Old El Paso
- Product type: Tex-Mex food
- Owner: General Mills
- Country: United States
- Introduced: 1938; 88 years ago
- Markets: Worldwide
- Previous owners: Mountain Pass Canning Company Pet, Inc. Pillsbury Company
- Tagline: "Start Somewhere Fresh"
- Website: www.oldelpaso.com

= Old El Paso =

American brand of Tex-Mex food

Old El Paso is a brand of Tex-Mex-style foods from American food producer General Mills. These include dinner kits, tacos and tortillas, taco seasoning, sauces, condiments, rice, and refried beans.

Old El Paso products are marketed across the globe. The brand is owned by General Mills. Pillsbury acquired it in 1995, when its then-parent company Grand Metropolitan bought Pet, Inc., which had itself taken over the brand in 1968 from the Mountain Pass Canning Company.

The name is a reference to the city of El Paso, Texas, and the historical "Old" period when Texas was a part of Mexico.

==History and products==
In 1917, the Mountain Pass Canning Company in New Mexico was bought from a local in El Paso, Texas. The Old El Paso company originally started by selling canned tomatoes and pinto beans. By 1938, Old El Paso was registered as a trade mark.

Old El Paso relocated to many locations around the United States, before finally settling in Texas in 1958. In 1969, Old El Paso became the first national brand to offer a full line of Mexican meals in supermarkets and the first to advertise Mexican cuisine in the United States.

In the 1970s, American supermarkets created a Mexican food section in their stores for the first time, due to the influence of Old El Paso and other Mexican food products. Also in the 1970s, Old El Paso introduced a taco dinner globally, where many international markets were unfamiliar with Mexican cuisine.

In 2010, Old El Paso released products under the "Smart Fiesta" line, also known as "Healthy Fiesta" in some regions. This line features healthier alternatives for their traditional dinner kits. The Smart Fiesta dinner kits include hard and soft taco shells and tortillas made with whole grain, and fajita and taco seasoning with reduced sodium.

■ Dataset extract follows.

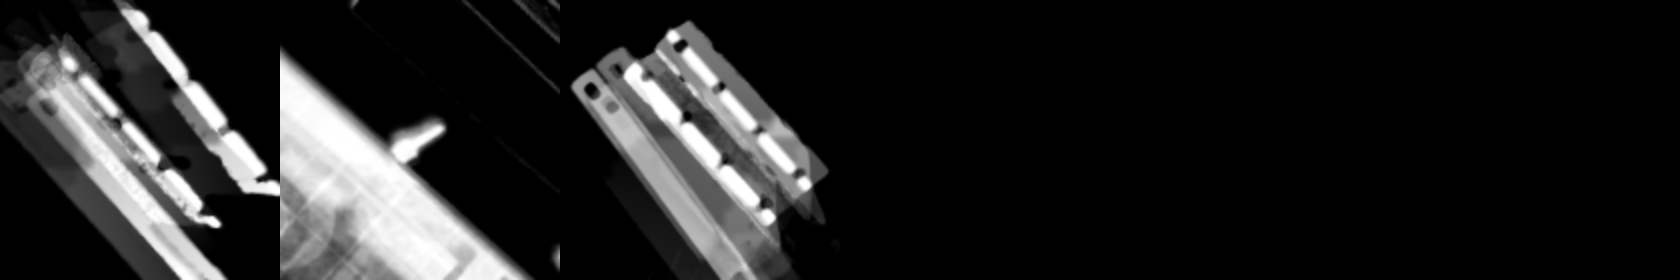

A commercial for Old El Paso products aired primarily in Australia in the mid/late 2000s featured a young girl asking in Spanish, "¿Por qué no los dos?" ("Why not both" or literally, "Why not the two?"). Clips of this catchphrase in the commercial became an Internet meme.

In 2013, Old El Paso introduced their new frozen entrees line, only available in the United States. The product line features frozen ready-made burritos, quesadillas, enchiladas, and fajitas. The entrees are available in chicken, ground beef, or steak. There are no vegan or vegetarian options currently.

In 2019, Old El Paso introduced a new shredded cheese line in partnership with Crystal Farms Dairy Company.

In September 2026, General Mills announced that it would become the new title sponsor of the Sun Bowl, a college football bowl game, via the Old El Paso brand, rebranding the game as the Old El Paso Sun Bowl.

Old El Paso is sold in the United States, Canada, Denmark, the United Kingdom, Germany, Australia, New Zealand, Ireland, France, Italy, Spain, Portugal, Switzerland, Sweden, Norway, and Finland, among other countries.